Named the Secure Emergency Relief for Vulnerable Employees (SERVE), the initiative will give 4,000 workers the cash using money from the nonprofit Mayor’s Fund for Los Angeles. The news came as the number of Californians hospitalized with the coronavirus reached more than 8,000 and 40 more deaths were reported in L.A. County on Dec. 2, which resulted in restrictions on outdoor dining.
Barbara Ferrer, the county’s public health director, called the figures “terrifying.” She said L.A. County is already at its worst point since the pandemic began, and she expects it to get worse.
Garcetti reportedly said that four of every 10 employees in the food service industry have lost their jobs this year. Quoted in the Los Angeles Times, the mayor said: “With outdoor dining suspended at our restaurants, the losses suffered by the industry’s workers and business owners are mounting. I’ve heard the pain in the voices of our service workers and from our restaurant owners.”

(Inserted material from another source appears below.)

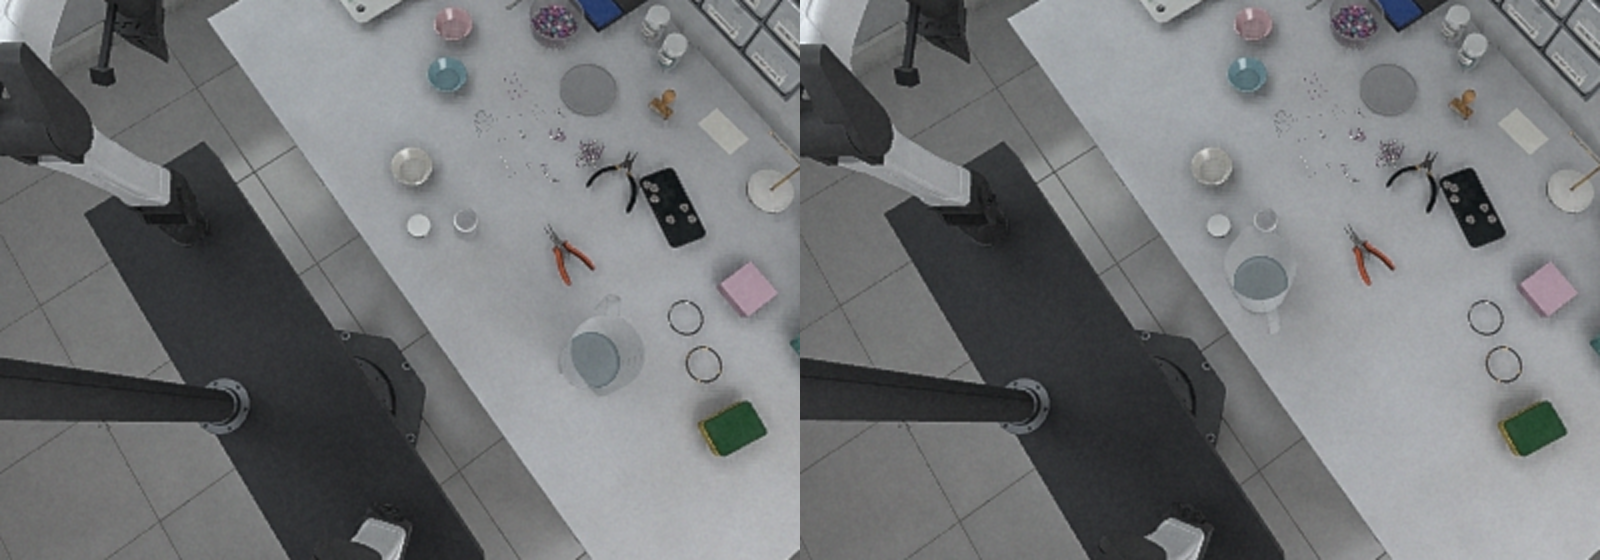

In order to qualify, eligible residents must be 18 or older and have 2019 income of $58,450 or less prior to the COVID-19 crisis. Applications open Dec. 7 and the link to apply will be available on the SERVE initiative website. People who can apply include those who work in the front and back of “restaurants, food stands, mobile food units and push carts, and breweries, wineries and bars that serve food on the premises.” It is unclear whether food delivery workers apply for this stipend.
Prospective applicants must have fallen into a deeper economic hardship during the crisis due to a job loss or a reduction in income of at least 50% at a food service establishment as a front or back of house employee.
Only applicants who live in the city of Los Angeles are eligible and the relief will be provided to people picked at random; it is not first come, first serve.
“My message couldn’t be simpler,” Garcetti reportedly said. “It’s time to hunker down. It’s time to cancel everything. And if it isn’t essential, don’t do it.”